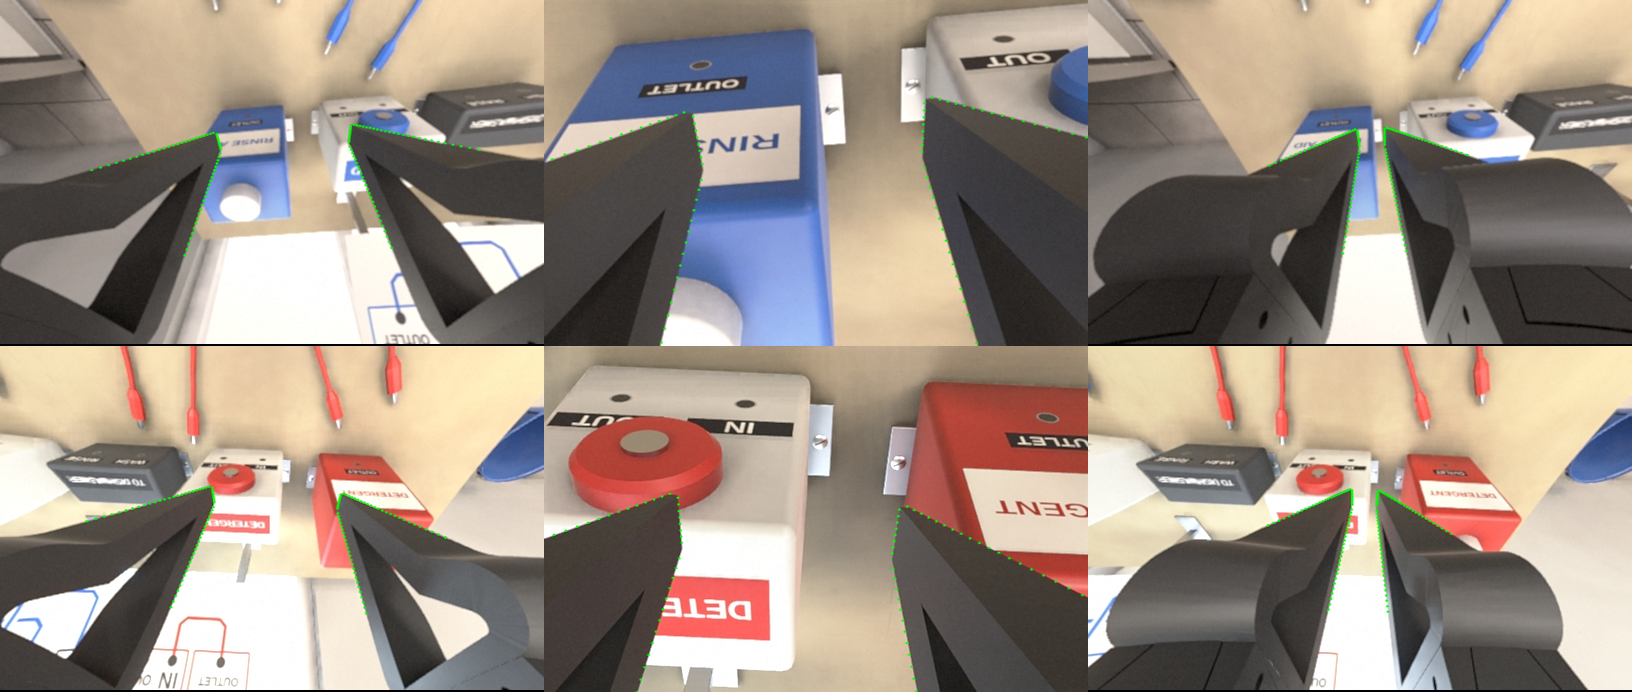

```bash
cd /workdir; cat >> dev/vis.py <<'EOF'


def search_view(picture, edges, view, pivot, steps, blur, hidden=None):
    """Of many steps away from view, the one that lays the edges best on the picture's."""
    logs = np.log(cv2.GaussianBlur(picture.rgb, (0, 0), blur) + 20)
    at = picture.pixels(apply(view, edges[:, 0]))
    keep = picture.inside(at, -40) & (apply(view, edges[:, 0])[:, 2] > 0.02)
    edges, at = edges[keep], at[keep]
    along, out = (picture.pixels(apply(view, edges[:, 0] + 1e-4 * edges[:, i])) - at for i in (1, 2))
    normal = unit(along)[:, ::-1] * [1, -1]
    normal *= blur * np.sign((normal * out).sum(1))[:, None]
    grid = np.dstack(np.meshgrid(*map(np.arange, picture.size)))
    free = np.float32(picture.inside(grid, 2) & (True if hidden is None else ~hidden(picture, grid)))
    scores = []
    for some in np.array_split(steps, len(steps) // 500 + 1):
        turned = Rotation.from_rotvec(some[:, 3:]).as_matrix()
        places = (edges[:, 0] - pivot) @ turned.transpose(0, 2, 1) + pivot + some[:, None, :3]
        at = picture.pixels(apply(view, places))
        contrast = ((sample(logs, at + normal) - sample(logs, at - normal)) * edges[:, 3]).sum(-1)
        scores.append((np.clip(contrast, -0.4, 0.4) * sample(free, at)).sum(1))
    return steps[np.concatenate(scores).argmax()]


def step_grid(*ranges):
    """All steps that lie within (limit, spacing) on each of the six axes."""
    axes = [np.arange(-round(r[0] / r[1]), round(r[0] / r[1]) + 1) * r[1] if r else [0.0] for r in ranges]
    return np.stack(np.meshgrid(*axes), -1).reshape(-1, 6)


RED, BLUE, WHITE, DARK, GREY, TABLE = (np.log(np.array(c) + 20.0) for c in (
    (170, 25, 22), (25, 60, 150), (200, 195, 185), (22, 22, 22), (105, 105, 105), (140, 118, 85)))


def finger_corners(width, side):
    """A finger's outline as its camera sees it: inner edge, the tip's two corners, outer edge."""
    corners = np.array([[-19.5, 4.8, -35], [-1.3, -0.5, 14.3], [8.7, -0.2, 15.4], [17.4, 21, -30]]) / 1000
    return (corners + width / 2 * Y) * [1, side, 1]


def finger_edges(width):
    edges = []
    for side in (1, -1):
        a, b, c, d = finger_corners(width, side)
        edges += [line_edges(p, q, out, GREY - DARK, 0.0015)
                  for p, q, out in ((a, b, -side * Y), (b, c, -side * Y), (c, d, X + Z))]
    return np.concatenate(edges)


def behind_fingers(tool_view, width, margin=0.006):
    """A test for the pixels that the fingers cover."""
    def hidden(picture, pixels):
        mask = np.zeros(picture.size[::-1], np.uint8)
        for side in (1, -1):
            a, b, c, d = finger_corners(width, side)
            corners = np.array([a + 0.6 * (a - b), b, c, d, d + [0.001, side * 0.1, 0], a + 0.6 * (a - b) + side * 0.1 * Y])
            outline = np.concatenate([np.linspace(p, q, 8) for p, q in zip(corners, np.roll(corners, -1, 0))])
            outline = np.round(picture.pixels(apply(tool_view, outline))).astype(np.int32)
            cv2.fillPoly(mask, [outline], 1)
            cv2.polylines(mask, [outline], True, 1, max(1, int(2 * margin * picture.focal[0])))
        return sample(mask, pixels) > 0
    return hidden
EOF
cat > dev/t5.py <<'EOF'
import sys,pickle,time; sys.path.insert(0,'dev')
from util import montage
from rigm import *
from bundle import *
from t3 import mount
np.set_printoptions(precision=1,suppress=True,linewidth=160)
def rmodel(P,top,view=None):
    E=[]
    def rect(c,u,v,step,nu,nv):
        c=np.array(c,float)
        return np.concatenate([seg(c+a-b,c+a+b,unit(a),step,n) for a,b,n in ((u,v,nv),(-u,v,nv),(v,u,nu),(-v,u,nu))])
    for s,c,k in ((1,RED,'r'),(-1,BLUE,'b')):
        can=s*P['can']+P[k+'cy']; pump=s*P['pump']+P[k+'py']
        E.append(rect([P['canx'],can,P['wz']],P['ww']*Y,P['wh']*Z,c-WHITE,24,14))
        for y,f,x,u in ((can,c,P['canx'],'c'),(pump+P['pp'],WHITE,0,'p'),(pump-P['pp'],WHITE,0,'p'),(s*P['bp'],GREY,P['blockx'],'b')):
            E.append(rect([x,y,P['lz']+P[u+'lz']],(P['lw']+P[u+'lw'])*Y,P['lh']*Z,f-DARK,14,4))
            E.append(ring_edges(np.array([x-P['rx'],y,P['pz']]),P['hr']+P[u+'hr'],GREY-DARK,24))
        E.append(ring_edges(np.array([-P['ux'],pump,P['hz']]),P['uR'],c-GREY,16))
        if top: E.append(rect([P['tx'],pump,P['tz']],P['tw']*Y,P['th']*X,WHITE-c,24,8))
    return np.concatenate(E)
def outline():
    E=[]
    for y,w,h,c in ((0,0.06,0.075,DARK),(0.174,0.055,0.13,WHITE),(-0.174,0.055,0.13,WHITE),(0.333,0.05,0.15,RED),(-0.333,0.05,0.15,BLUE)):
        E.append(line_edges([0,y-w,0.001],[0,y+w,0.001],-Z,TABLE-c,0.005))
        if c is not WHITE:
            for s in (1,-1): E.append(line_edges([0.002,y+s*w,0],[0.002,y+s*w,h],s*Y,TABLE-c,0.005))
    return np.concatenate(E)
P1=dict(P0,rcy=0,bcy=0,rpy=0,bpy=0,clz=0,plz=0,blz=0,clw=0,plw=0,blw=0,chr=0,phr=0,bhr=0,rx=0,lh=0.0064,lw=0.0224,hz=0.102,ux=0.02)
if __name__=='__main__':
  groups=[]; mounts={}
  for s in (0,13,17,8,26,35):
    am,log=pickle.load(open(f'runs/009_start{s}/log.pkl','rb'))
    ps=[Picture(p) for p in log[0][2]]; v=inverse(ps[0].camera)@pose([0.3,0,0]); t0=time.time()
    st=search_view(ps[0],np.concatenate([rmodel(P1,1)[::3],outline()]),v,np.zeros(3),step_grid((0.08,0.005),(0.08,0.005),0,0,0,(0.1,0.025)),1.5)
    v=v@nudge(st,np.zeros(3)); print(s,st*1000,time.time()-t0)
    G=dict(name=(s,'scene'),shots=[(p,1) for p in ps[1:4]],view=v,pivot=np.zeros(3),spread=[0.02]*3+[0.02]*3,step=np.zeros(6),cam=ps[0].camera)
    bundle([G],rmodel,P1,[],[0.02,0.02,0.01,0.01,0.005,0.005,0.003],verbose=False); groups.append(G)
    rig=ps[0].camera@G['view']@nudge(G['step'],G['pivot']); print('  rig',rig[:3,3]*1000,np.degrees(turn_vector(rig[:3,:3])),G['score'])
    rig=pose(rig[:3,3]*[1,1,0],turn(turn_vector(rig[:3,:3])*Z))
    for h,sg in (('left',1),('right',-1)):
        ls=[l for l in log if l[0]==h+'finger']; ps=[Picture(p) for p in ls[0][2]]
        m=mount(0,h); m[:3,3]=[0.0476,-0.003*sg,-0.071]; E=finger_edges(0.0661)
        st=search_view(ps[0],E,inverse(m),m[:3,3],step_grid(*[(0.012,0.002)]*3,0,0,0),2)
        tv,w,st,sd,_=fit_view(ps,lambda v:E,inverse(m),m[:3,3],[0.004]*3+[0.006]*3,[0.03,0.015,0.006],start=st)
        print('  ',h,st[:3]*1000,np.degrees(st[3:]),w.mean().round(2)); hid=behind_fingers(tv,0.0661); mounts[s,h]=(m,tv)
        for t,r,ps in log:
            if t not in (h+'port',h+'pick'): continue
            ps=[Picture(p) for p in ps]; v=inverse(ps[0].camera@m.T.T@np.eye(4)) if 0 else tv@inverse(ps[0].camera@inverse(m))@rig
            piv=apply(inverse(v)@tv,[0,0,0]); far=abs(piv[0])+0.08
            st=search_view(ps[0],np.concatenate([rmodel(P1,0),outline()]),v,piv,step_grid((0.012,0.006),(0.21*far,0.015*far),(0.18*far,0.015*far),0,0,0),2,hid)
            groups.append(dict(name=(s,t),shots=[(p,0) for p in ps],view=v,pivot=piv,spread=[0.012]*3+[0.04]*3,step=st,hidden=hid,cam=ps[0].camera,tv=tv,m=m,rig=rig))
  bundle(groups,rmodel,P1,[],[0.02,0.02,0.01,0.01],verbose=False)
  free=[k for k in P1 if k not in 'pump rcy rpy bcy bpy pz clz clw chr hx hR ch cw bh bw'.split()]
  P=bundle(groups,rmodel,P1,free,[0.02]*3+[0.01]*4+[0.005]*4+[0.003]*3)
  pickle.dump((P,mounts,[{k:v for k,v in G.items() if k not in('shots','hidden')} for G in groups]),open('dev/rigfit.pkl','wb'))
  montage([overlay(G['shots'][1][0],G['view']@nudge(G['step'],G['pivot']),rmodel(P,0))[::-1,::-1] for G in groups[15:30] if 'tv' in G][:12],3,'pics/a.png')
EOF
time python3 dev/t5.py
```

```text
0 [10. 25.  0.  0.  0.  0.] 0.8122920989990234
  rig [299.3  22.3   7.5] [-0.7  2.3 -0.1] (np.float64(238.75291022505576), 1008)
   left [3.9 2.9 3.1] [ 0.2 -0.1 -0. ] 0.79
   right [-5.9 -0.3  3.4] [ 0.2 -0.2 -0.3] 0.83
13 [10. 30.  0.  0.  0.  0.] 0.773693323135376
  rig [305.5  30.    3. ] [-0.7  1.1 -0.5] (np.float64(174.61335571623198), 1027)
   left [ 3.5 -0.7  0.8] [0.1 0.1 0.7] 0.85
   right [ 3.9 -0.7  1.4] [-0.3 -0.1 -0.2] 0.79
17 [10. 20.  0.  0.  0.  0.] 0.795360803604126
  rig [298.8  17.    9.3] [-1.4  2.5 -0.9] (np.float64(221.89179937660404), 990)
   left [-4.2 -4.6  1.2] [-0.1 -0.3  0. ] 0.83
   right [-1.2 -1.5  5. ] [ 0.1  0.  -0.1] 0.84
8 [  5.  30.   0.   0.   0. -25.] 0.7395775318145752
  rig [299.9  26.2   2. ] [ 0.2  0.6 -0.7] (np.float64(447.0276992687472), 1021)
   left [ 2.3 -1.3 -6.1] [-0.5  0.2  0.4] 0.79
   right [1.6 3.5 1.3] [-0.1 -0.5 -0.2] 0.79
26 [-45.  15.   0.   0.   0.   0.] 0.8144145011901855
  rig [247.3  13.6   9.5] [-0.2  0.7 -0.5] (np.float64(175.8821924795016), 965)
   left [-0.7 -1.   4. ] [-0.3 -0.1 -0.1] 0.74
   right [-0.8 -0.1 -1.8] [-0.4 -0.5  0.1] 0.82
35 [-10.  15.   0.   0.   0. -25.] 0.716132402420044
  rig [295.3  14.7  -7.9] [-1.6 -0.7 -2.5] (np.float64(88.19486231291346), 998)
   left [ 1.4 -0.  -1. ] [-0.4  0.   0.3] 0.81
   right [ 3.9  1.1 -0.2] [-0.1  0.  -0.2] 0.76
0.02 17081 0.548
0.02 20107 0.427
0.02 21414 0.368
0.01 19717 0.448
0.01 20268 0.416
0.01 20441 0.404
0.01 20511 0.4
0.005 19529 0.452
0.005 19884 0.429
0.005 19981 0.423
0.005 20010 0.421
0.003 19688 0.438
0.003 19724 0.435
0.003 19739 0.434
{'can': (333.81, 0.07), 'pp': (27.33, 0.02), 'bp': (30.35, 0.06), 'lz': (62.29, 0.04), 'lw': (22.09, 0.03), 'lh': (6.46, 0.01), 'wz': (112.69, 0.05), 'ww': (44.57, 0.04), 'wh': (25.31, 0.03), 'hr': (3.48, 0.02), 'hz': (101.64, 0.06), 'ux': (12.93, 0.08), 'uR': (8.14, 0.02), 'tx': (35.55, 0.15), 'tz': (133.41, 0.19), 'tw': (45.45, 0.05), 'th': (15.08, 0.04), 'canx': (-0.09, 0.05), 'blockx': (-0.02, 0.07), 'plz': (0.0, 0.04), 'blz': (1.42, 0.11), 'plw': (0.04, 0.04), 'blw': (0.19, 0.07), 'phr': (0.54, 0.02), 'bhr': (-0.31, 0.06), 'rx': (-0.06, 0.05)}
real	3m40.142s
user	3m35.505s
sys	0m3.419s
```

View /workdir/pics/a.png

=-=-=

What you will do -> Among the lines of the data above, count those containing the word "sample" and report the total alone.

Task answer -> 3